No, las nuevas tecnologías por sí mismas no nos salvarán del delirio latente en las creencias irracionales. Es más, según lo dicho hasta ahora, hay que estar alerta ante su alto poder de sugestión. El universo de las pantallas puede crear auténticos mundos solipsistas que, sin darnos cuenta, nos aíslen de la realidad, ese lugar en el que nos hallamos con lo otro, y en el que hemos de convivir, lo que se hace imposible si nos enclaustramos en nuestros mundos privados.

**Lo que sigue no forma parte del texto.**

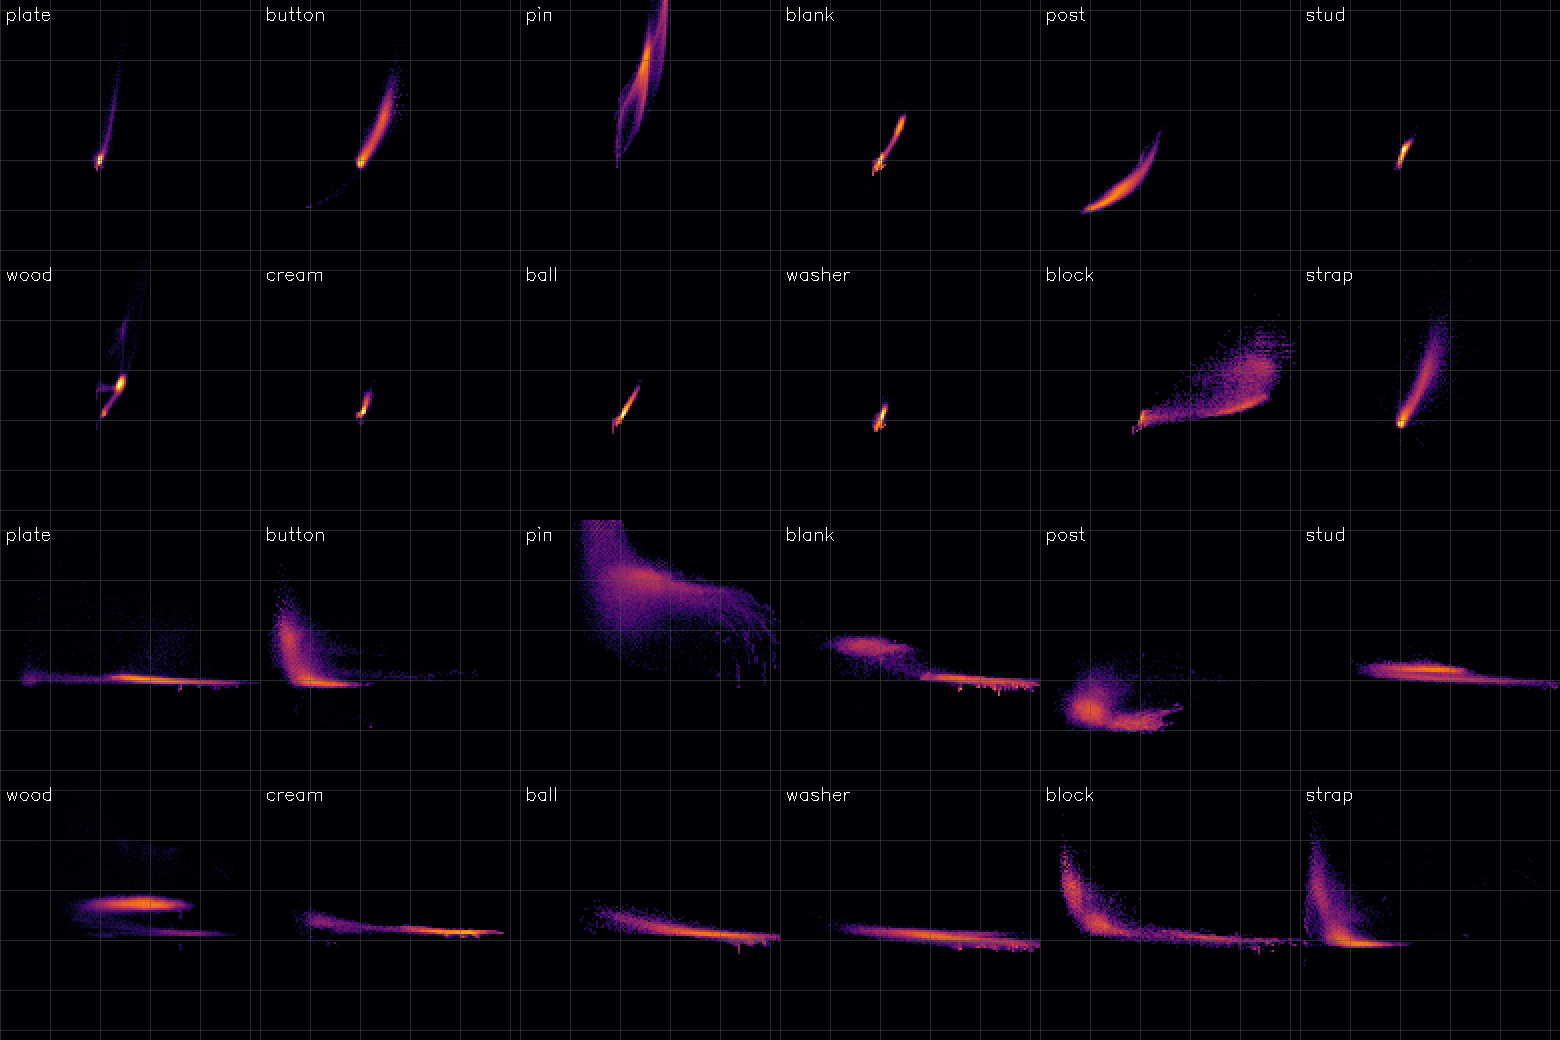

El diálogo es imprescindible para el encuentro en el espacio objetivo de la realidad. Las redes sociales parecen, en principio, potentes recursos tecnológicos que incrementan esa capacidad nuestra de diálogo, pero hay quien detecta una deriva contraproducente en las innovaciones relativas al procesamiento de los big data incorporadas en los últimos años. En este sentido va la advertencia del activista de internet Eli Pariser, que se plasma en su teoría de la burbuja de filtros. De acuerdo con ella, existe una tendencia en la red de progresiva personalización de contenidos en los medios digitales, lo que conlleva la creación de una realidad distinta para cada internauta. Los algoritmos de Google o Facebook muestran resultados distintos para cada usuario, en relación a su historial de búsquedas y su comportamiento en la Red. Es por esto que la información que se nos ofrece a través de estos medios es sesgada: la mecánica de los motores de búsqueda hace que sólo seamos receptores de la información que se presupone de nuestro interés. Esos algoritmos acabarán decidiendo por nosotros qué es la realidad siempre en una senda de continua confirmación de nuestras creencias, reduciendo así el margen para la falsación de las mismas (para más detalle véase el vídeo en https://www.youtube.com/watch?v=S0m_nM8Dgng).
En consecuencia, no creo que las nuevas tecnologías por sí mismas tengan el poder de acabar con el efecto alienante de las creencias; pueden, incluso, potenciarlo. Es el sujeto desde la razón el que tiene que someter a esas sus creencias a juicio poniéndolas constantemente a prueba. Internet y los diversos medios digitales ayudan como herramientas que expanden nuestras capacidades cognitivas y su conexión a la realidad en toda su amplitud y diversidad de detalle, quebrantando cuando corresponda, sobre todo, nuestras más queridas expectativas sobre ella.